I suspect that the assigned nurse-practitioner role is intended to help the doctor in various implementation tasks related to patient care follow-up, and I’m sure it does that very well. But what it doesn’t appear to do is help the doctor with the patient-centered integration that is contained in his role; in fact, they may be quite unaware that this is even an element of the work. It is apparent that "patient-centric" is not a design criterion for how this unit functions. That assessment is not a criticism; tradeoffs have to be made, and they may have good reasons for preferring the current system. However, my consulting experience tells me that most of the time the busy people in a stressed system haven’t had the time or the concepts to think about how to improve things. They move mountains to cope amazingly well, which is an accomplishment in itself -- but not one that can be sustained indefinitely.
I can tell from my experience of my doctor over the last six months that he is very smart, knowledgeable, and a good thinker about my multiple myeloma disease, but I can also see that he is relatively earlier in his career than others in the department.

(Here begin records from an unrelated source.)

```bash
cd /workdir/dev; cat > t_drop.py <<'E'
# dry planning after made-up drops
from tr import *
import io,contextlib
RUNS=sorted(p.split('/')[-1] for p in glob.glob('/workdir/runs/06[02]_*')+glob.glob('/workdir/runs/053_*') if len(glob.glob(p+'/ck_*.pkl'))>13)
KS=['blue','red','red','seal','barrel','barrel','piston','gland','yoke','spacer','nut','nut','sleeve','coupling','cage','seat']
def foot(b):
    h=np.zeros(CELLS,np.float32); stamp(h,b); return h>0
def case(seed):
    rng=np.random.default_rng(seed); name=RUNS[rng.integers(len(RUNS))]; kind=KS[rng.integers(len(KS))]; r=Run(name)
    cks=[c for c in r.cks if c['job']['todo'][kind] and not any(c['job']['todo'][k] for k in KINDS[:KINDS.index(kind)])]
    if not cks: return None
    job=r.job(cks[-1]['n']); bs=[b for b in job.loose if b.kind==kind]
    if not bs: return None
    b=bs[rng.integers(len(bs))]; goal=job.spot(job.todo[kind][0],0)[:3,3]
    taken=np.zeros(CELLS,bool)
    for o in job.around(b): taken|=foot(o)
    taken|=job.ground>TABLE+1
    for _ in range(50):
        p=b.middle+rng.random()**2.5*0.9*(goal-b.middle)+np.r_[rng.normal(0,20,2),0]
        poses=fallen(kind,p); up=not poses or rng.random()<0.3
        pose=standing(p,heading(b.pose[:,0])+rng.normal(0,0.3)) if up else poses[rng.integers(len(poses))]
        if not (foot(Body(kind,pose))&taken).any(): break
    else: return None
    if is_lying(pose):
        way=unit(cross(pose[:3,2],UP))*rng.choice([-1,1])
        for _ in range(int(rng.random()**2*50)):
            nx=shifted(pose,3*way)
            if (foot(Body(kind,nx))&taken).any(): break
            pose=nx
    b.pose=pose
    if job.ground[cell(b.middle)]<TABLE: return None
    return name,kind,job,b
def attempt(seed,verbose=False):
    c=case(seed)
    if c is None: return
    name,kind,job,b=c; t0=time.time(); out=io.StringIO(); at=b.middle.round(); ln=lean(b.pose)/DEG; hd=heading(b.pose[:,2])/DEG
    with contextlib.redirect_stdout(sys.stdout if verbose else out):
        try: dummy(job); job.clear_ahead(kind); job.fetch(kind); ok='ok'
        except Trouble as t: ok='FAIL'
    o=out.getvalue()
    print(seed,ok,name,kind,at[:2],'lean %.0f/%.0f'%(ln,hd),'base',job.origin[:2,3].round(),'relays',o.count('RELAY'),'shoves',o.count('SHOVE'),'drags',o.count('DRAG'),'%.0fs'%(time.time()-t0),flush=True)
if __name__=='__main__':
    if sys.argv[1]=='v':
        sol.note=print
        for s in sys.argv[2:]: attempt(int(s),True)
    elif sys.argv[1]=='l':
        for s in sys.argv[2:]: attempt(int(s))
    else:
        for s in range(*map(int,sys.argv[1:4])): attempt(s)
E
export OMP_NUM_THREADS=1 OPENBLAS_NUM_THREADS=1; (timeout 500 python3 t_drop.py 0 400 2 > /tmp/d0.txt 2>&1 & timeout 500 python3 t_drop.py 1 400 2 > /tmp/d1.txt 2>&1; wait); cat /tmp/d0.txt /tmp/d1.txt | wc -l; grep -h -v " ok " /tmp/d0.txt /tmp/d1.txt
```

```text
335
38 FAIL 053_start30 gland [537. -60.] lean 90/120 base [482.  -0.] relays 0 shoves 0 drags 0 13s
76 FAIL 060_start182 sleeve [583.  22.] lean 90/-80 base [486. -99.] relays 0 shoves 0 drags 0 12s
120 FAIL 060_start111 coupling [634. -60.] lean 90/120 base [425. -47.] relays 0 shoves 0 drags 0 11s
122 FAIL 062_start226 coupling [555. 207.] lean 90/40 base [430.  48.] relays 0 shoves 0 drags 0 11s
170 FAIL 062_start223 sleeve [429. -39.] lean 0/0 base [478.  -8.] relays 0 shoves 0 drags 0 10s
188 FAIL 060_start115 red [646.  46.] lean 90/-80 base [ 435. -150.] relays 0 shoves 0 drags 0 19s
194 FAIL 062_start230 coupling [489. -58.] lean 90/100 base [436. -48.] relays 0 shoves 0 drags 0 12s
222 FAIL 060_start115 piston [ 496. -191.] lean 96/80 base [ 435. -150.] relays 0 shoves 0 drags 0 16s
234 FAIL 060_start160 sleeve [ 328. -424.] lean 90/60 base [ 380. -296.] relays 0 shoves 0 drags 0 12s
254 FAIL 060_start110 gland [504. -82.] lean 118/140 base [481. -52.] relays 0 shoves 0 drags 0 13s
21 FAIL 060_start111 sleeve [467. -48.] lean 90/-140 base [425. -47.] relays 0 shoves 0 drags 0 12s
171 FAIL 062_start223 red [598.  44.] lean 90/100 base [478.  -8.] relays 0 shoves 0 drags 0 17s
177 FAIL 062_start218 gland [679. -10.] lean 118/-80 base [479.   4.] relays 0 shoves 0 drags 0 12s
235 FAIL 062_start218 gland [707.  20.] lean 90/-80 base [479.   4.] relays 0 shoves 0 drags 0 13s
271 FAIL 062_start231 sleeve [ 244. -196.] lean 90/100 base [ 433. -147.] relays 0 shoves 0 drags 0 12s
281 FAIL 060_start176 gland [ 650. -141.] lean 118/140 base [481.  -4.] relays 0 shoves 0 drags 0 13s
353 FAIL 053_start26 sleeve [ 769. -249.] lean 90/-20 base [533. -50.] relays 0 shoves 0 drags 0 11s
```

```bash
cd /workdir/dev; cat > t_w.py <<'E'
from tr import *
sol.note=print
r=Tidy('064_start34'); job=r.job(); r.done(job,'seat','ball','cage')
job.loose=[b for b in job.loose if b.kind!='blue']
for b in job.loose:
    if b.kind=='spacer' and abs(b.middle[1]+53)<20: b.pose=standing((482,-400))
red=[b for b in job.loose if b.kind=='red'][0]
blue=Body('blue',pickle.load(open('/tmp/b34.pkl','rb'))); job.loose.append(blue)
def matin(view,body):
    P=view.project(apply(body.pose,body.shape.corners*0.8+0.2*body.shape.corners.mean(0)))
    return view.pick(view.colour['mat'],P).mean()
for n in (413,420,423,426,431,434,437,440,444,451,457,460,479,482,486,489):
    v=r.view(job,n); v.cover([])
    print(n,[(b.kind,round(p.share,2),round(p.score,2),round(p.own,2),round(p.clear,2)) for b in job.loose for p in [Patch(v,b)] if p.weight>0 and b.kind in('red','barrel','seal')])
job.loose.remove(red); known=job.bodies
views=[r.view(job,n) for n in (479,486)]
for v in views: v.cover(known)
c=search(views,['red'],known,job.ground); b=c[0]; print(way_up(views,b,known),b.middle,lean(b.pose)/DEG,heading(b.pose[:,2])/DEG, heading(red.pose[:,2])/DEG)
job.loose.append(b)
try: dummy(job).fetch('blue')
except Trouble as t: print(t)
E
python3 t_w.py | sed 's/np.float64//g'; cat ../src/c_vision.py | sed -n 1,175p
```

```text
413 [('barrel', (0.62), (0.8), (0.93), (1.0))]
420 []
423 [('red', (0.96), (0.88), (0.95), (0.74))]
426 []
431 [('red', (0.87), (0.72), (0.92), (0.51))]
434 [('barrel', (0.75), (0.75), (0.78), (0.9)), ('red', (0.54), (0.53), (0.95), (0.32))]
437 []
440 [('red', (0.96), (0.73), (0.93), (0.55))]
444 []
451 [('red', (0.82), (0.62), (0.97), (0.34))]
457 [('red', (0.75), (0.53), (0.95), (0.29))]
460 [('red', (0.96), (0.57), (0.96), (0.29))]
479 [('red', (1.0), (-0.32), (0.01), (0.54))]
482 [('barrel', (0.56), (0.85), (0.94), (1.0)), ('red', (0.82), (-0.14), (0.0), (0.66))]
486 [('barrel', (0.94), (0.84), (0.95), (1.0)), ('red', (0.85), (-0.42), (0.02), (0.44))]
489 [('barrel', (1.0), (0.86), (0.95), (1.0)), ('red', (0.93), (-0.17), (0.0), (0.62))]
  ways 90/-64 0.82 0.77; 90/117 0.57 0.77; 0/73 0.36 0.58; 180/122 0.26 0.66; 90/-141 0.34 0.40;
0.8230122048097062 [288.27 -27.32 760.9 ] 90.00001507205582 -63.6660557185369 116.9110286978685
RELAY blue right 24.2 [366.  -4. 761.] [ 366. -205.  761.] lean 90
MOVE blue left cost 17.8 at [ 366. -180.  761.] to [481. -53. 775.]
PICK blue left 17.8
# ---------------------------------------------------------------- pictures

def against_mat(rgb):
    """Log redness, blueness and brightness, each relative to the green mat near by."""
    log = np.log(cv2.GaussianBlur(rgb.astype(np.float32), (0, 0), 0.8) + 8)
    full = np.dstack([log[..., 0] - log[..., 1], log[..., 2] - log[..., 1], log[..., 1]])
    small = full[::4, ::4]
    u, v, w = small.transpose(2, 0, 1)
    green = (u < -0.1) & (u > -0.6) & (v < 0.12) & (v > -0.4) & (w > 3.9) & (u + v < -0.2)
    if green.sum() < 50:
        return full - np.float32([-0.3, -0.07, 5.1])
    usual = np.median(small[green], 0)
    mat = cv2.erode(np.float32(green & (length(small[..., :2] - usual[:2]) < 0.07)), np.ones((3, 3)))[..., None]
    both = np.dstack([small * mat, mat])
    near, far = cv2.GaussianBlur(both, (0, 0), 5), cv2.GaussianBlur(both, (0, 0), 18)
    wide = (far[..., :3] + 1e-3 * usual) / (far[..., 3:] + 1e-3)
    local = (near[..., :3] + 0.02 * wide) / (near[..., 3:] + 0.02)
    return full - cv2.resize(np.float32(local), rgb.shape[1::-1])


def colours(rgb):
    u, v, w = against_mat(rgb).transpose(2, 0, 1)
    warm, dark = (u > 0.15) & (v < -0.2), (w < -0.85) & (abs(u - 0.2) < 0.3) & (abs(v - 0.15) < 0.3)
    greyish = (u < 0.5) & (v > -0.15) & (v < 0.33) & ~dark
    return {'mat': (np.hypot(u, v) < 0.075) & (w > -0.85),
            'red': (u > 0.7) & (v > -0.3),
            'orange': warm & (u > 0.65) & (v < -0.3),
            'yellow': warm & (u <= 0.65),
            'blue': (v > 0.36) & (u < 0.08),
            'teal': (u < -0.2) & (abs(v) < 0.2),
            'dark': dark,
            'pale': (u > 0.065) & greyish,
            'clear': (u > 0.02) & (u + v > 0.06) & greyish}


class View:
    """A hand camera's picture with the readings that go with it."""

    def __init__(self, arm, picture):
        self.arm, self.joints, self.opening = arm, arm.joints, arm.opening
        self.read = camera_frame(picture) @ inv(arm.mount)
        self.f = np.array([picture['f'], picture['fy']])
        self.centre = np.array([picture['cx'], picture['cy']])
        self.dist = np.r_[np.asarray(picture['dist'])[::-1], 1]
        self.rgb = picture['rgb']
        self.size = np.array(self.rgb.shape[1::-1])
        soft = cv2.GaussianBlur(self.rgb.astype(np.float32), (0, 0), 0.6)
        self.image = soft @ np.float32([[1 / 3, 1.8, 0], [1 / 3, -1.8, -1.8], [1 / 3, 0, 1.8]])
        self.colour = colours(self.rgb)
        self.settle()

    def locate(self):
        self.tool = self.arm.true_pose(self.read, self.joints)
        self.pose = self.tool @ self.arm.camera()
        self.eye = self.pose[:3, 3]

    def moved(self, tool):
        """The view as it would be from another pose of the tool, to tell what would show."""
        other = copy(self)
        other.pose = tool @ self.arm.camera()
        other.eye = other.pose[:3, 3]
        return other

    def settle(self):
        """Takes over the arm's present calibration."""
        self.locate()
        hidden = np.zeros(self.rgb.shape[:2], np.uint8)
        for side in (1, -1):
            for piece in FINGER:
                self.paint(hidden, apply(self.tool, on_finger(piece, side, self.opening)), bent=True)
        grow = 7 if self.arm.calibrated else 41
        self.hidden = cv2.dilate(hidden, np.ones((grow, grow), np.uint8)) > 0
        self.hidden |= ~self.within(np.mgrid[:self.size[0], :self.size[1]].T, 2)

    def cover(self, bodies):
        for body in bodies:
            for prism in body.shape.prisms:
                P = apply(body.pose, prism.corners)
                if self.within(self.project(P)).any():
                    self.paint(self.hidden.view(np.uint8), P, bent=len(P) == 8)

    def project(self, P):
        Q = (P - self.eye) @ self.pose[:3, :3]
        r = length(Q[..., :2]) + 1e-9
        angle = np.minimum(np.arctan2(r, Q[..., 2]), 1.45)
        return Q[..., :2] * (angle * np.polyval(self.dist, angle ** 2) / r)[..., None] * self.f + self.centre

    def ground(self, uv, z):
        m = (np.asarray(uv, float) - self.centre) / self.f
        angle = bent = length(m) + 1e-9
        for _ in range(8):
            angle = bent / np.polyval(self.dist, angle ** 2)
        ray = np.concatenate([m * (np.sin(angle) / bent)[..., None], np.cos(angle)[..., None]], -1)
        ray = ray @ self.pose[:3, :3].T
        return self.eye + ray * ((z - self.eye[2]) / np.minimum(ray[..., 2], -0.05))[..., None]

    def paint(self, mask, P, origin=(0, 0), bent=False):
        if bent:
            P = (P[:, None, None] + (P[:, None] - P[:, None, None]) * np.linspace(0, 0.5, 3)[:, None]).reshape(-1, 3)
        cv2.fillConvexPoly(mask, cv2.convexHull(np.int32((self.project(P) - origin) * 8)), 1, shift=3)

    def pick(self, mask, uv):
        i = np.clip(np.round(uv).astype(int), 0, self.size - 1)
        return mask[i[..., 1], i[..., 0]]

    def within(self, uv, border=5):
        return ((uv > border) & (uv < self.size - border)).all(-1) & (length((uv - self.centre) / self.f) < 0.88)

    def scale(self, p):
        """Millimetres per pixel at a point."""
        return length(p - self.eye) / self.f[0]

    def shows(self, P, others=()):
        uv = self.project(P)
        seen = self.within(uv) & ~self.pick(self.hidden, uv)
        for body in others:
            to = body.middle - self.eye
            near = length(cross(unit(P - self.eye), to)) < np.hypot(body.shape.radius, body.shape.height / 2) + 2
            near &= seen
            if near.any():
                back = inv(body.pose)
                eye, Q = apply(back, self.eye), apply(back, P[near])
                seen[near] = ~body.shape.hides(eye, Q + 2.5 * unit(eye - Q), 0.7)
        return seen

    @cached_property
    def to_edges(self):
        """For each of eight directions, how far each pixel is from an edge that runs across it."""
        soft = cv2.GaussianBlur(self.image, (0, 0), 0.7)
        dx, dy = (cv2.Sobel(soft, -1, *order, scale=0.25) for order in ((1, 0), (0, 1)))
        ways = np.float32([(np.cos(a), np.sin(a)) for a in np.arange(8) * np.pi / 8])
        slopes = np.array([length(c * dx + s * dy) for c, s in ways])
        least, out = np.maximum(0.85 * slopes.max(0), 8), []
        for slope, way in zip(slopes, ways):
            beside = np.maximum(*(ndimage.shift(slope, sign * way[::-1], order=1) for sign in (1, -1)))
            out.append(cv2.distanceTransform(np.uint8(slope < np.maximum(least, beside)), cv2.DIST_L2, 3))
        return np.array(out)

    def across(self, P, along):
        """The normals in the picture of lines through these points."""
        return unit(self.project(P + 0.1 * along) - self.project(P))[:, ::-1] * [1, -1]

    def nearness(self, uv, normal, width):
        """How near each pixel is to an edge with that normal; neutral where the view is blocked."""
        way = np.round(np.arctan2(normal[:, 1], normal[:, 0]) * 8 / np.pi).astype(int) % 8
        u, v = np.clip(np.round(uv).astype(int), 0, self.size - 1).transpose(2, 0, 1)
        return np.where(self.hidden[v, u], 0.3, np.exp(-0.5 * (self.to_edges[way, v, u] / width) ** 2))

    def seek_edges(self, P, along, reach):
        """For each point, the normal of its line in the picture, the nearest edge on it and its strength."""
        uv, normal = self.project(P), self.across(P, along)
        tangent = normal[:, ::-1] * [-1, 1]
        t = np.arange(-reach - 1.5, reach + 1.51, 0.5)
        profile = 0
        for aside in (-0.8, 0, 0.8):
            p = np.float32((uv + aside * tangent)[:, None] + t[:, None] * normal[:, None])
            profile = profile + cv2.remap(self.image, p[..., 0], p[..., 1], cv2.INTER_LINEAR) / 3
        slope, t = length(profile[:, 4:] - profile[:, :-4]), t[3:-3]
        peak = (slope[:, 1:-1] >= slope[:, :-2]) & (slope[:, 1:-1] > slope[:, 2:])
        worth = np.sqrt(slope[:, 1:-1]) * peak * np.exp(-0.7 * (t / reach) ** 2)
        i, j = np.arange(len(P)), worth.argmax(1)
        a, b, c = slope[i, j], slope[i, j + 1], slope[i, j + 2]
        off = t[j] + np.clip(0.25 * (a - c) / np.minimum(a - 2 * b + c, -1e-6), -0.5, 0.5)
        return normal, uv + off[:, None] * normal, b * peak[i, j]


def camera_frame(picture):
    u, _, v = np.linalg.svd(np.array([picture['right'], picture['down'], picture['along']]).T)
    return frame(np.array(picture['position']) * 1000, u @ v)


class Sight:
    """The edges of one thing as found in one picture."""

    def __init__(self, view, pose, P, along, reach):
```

He hasn't finished growing into the practiced skills, or gained the seniority needed, for full mastery of the boundaries and support systems that could enable him to keep his critical expertise and attention better focused. Organization design is important, but it is also up to the people in the system to apply it well. Given the status of the oncologist in a cancer center, it may be within the power of his role to influence a more effective way of operating.
I am early in my cancer journey. Maybe by the time I’m another six months in, I’ll have a more useful and proper analysis to offer. In the meantime, these are my interim observations of a day in the life of a medical center in the time of covid. I'm grateful that it all works as well as it does. I totally salute the excellent people who care for me! And I hold hope that their already very-good system can get even better over time.